Two final points. First of all, it’s sometimes suggested that that the UK could ignore the Article 50 process, and simply leave the EU without invoking that clause. As a matter of domestic law, that’s certainly correct. Our membership of the EU depends upon the European Communities Act, and Parliament could end that membership by repealing that Act.

But politically and economically speaking, this option is insane. It would leave many practical details of withdrawing from the EU unresolved, such as payments of EU funds to UK recipients. Even if the UK could revert its membership of the EEA, that would only govern the trade arrangements with the EU, not issues outside the scope of the EEA. For instance, it would immediately end the UK’s involvement in the European Arrest Warrant (EAW). Unless we had negotiated a transitional and/or replacement arrangement – which is obviously the point of having the two-year period set out in Article 50 – defence lawyers would argue that any EAWs which the UK had issued to other Member States, and any EAWs issued by other Member States which the UK was seeking to execute, were invalid. That would mean that no fugitives could be arrested or detained on the basis of those invalid EAWs, and those already detained would have to be released.

More broadly, such a ‘unilateral declaration of independence’ would destroy the UK’s credibility as a negotiating partner with the remaining EU, and indeed with anyone else, given the clear contempt that it would display for the legal rules which the UK had previously accepted. It would be a long time before the UK could plausibly claim again that it had a record of ‘fair play’ in international negotiations.

Finally, what about Owen Paterson’s specific suggestion that the UK should leave the EU before holding the Brexit referendum – which would then be a choice between EEA membership on the one hand, and full EU membership (including participation in Schengen and the single currency on the other)?

The basic problem with this suggestion is that it is utterly and totally undemocratic. Over the last twenty years, the UK constitution has developed an unwritten convention that major constitutional changes need to be approved by a referendum. This convention has only once been applied at national level during this time (as regards changes to the voting system), but it has frequently been applied in regions and cities across England, as well as in Scotland, Wales and Northern Ireland.

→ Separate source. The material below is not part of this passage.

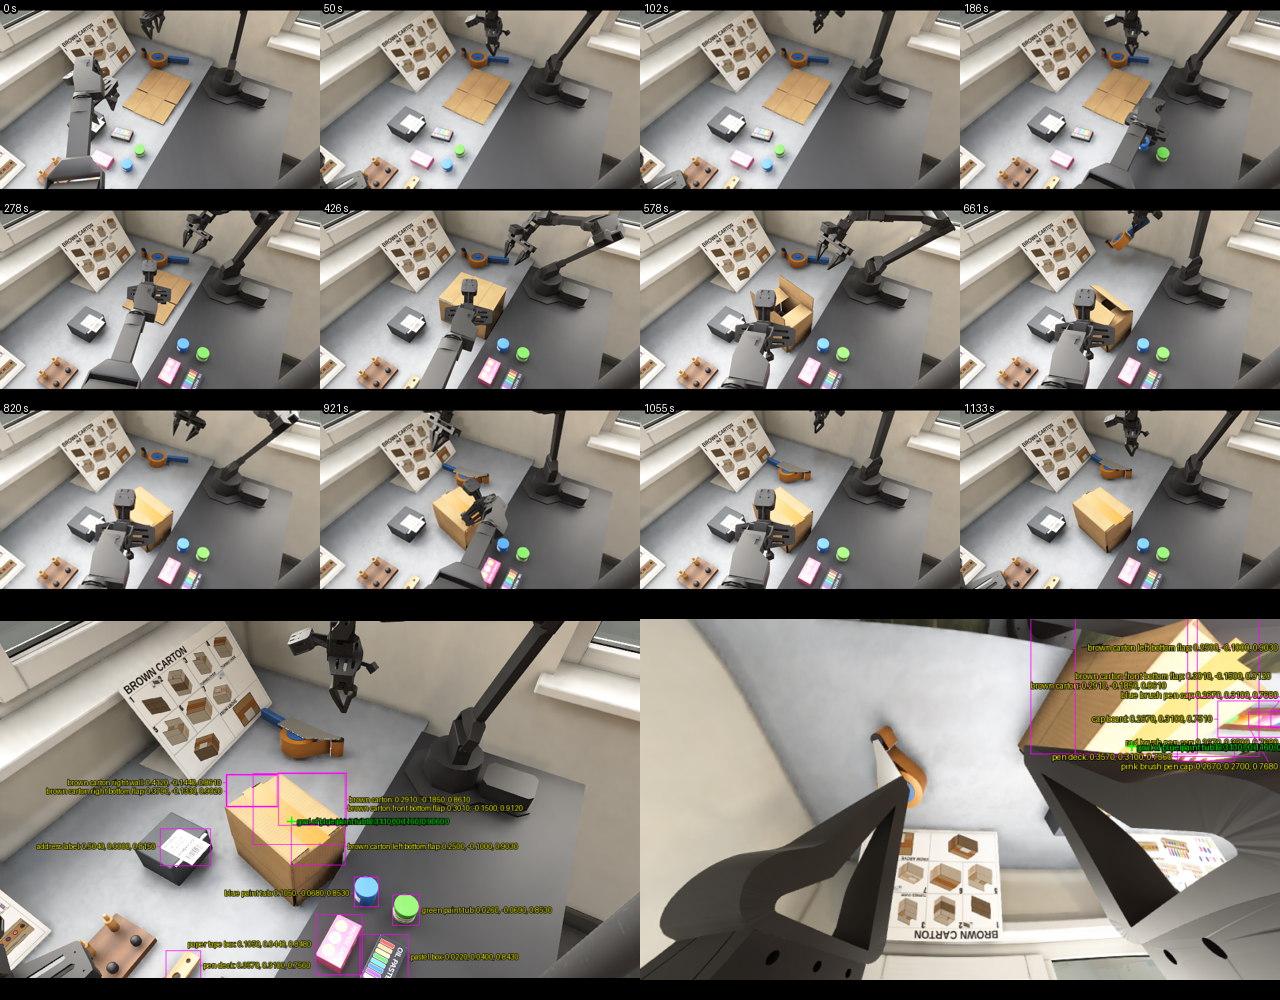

Leaving the EU is clearly such a major constitutional change that a referendum is required before it happens, not after.  Indeed, this is recognised by David Cameron’s policy of renegotiation and a referendum. It isn’t clear from the UKIP website whether that party would hold a referendum before leaving the EU or not, although that party’s leader has made reference to a referendum pledge as a condition of supporting another party after the next general election. 

This now-established principle of the British constitution cannot and should not be set aside for the convenience of securing a tactical advantage for those who dislike the EU. Paterson’s suggestion would in fact rob the British public of voting either for the status quo of EU membership (which does not involve the single currency or Schengen) or for any renegotiated agreement which David Cameron might renegotiate (which will also surely not involve either feature of EU law).  A Brexit referendum should never be held on such an unprincipled basis.